Ottawa – A new law to protect supply management means that the Trump administration may not be enough to mold the system in business negotiations, it is bent on finishing it, saying business experts say.
“It is more difficult to make a deal with the United States of the United States to be passed with the United States of America, which basically forces Canada to interact with one hand behind his back,” said William Palerin, a business advocate and partner at the firm Macmillan LLP.
“Now that we have removed the digital service tax, the dairy and supply management probably the number 1 trade bottleneck that we have with the United States. It is very unresolved.”
When Trump stopped trade talks with Canada on Digital Services Tax on 27 June – Ottawa raised the tax and captured the system of Canada’s supply management shortly before.
In a social media post, Trump called Canada “a very difficult country to trade, including the fact that we have 400% tariffs to our farmers, for years, on dairy products,”.
Canada can charge about 250 percent tariffs on US dairy imports on a set quota set up by Canada-US-Maxico Agreement. The International Dairy Foods Association, which represents the American dairy industry, said that the US has never come close to reaching those quota in March, although the association also said that Canada has been erected due to other obstacles.
When Bill C -202 passed through Parliament last month, Block Quebecois MPS asked it to save the Quebec farmers from American trade demands as a clear victory.
The block bill, which received royal consent on June 26, prevents the Minister of Foreign Affairs from committing to the business talks, either to increase the tariff rate quota or reduce tariffs for imports on a set border.
On its face, this rule prevents Canadian trade negotiaters offer dairy and egg producers from offering import obstacles to canada to give up import obstacles. But when the law ruled using supply management in the form of bargaining chip in business negotiations with the US, it does not completely disrupt the government.
Palerin said that if Prime Minister Mark Carney is asking for a way around the C -202, he can start by conducting a personal business talks instead of leaving Foreign Affairs Minister Anita Anand.
Carney rejected the need for new law during recent election, but vowed to keep supply management from the table in a conversation with America
Palerin said that the government can also address the business hurdle by expanding the number of players that can use dairy quota beyond the “processor”.
“(C-202) does not talk about changing or modifying clearly that will be able to reach the quota,” he said. Expanding access to the quota, he said, “companies such as grocery stores will be able to be able to import American things, and it will probably please the United States to a significant degree.”
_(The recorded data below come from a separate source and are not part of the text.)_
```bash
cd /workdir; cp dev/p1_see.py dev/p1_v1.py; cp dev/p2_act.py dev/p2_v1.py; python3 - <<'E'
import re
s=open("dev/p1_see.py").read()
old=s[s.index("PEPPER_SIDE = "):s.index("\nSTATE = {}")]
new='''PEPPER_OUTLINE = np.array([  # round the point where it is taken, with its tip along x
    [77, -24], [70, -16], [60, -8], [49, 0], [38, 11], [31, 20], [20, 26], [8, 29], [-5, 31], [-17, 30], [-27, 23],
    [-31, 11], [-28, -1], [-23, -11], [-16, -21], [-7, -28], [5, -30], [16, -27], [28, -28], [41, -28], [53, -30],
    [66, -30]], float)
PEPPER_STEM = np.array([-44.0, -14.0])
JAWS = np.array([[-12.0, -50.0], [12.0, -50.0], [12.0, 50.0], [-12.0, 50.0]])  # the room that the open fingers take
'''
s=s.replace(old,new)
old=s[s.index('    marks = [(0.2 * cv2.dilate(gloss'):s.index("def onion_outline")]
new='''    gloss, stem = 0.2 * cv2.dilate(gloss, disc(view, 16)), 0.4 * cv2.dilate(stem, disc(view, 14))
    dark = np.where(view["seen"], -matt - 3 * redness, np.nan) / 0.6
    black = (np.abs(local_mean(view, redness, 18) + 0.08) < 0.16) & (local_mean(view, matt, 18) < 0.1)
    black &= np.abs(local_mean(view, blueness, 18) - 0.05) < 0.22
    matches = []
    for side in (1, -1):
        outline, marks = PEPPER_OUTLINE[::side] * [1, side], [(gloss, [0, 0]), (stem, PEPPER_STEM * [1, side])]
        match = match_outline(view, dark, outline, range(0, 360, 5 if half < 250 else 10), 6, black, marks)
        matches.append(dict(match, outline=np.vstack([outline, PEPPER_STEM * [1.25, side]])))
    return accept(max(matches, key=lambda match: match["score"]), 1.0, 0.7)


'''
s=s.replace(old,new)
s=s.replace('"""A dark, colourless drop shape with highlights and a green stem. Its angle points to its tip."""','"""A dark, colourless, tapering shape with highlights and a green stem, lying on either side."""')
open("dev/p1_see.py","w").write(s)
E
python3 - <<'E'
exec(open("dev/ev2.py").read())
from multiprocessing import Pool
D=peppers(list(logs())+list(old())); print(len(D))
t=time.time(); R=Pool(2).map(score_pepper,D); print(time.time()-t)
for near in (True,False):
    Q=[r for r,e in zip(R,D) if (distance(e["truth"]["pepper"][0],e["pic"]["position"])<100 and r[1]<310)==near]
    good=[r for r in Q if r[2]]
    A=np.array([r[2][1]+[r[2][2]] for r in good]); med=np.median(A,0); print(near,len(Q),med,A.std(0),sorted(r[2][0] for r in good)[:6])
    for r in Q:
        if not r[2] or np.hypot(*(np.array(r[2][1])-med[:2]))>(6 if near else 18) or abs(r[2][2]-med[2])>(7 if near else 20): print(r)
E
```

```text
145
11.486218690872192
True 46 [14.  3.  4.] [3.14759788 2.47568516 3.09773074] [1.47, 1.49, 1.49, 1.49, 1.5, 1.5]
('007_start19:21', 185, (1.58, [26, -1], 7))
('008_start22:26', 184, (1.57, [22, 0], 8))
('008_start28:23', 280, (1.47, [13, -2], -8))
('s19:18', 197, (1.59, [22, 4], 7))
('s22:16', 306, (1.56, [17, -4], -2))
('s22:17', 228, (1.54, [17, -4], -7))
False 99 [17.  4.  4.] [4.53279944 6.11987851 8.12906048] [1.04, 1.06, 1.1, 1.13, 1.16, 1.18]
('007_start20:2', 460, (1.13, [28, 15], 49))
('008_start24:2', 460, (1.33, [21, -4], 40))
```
Filip Lagase, Associate Professor at Carlton University, an expert from Parliament and Crown, said that the new law does not expand some past called “Royal Professional” – the government’s executive wing’s ability to take some action, for example, the operation of foreign affairs. He said that the government is not forced by law, he said.
He said, “I suspect that the Royal Priorogical has been displaced by the law. There is no specific language bound to the Crown and it takes part in contrast to the widespread intentions (the law that modifies it),”, “he said.
“He said, if the government believes that the law is binding, it is effective. As the defenders of the bill insisted, it gives advantage to the government in the conversation that Parliament has compelled it on the issue.”
He said that a business treaty requires enabling law, so a new bill can remove the obstacles of supply management.
“The bill combines an additional step and certain obstacles, but does not prevent supply management from becoming eventually or weakening,” he said.
MAAW Law Principal Trade Advocate Mark Warner said that the Canada can simply dispute with the law through Parliament if it decides that he needs to give concessions, for example, preserve the auto industry.
“The argument for me that the Canadian government sits with another country, especially the United States, and says that we cannot negotiate this because Parliament has passed a bill – I have to tell you, I have never met an American business officer or lawyer, who will take it seriously,” said Warner.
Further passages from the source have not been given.